Udokumentowana przewaga

Od samego początku w poczynania obu zespołów wkradło się sporo nerwowości, jednak to Wiśle Kraków jako pierwszej udało się poważnie zagrozić bramce rywala. Już w 11. minucie meczu kibice krakowskiej drużyny po raz pierwszy mogli cieszyć się z gola strzelonego przez swoich ulubieńców. Po centrze Marcinkowskiego piłka trafiła do Szpórny, a ten wpakował ją do siatki. Ekipa z Lwowa chciała jak najszybciej wyrównać stan meczu, czego efektem były strzały na bramkę m.in. autorstwa Emila Birnbacha, ale wiślacka obrona bez najmniejszego trudu radziła sobie z atakami.

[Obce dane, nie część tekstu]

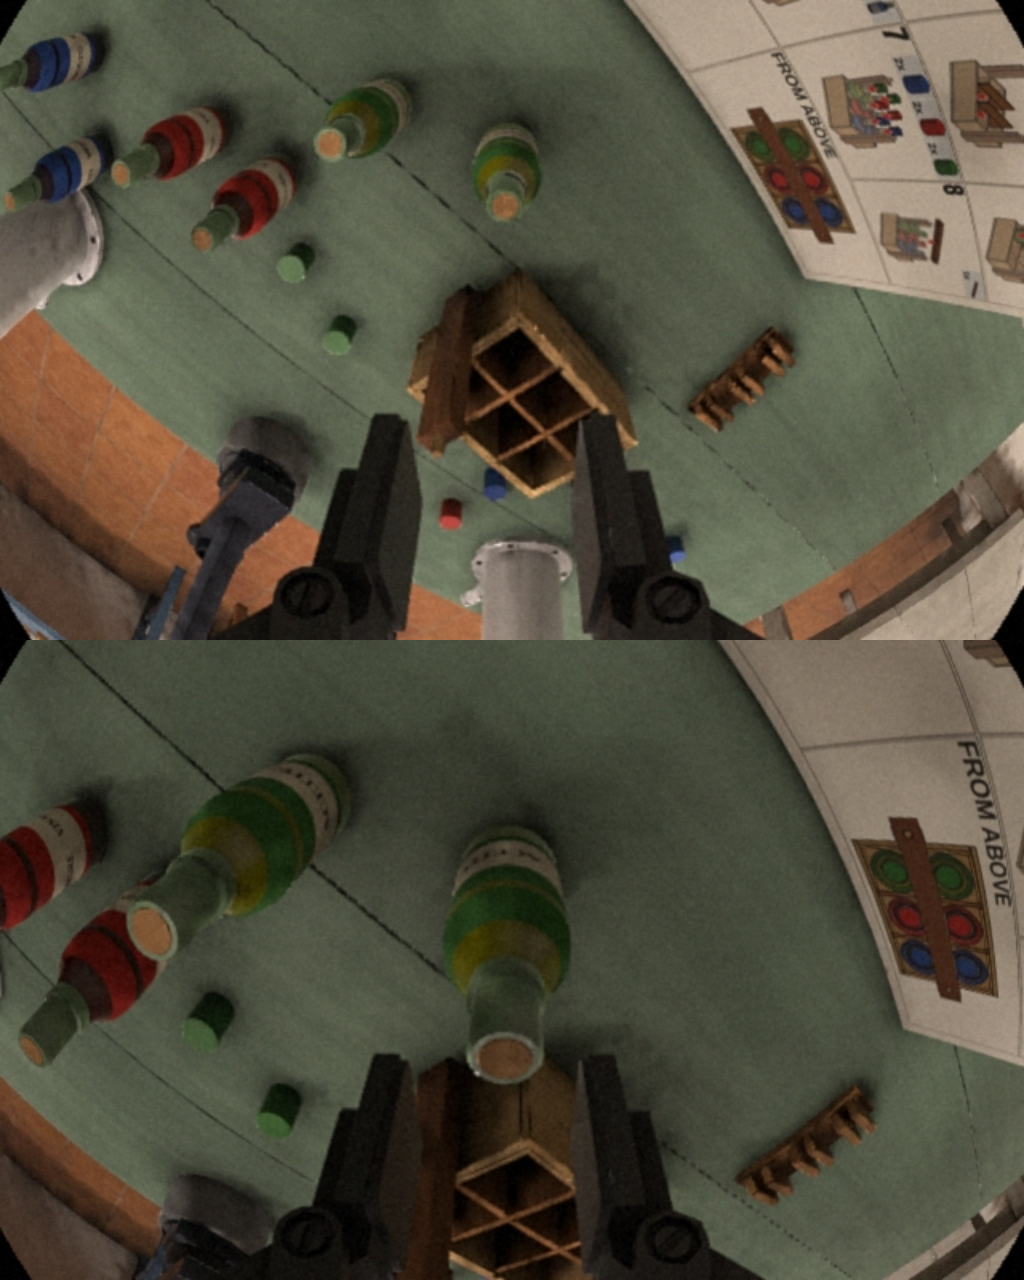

Biała Gwiazda także nie ustawała w kolejnych atakach, co sprawiło, że już w 22. minucie meczu było już 2:0. Drugie trafienie zaliczył Władysław Kowalski, który wykorzystał dobre zagranie Henryka Reymana. Dziesięć minut później Wiślacy skarcili Czarnych po raz trzeci. Tym razem Franciszek Danz dośrodkował piłkę z rzutu rożnego, a futbolówka trafiła do dobrze ustawionego Mariana Szpórny, który po raz drugi w tamtym meczu pokonał golkipera z Lwowa.

Wyrównana druga połowa

Ekipa przyjezdnych dążyła do odwrócenia losów meczu, próbując przejąć kontrolę nad wydarzeniami boiskowymi, lecz obrona krakowskiej drużyny w tamtym meczu była niezwykle dobrze dysponowana. Wiślacy także mieli swoje szanse na to, by podwyższyć prowadzenie. Niestety krakowianie pudłowali nawet w wydawałoby się stuprocentowych okazjach. Czarni także nie zachowywali się w polu karnym tak, jak od nich oczekiwano. Jedną z najlepszych okazji w drugiej połowie do tego, by zmniejszyć rozmiary porażki miał Ladislaus Szafarz, jednak próba zawodnika gości nie znalazła drogi do siatki. Ostatecznie to Wiślacy mogli cieszyć się z wygranej, która biorąc pod uwagę całe spotkanie, była jak najbardziej zasłużona.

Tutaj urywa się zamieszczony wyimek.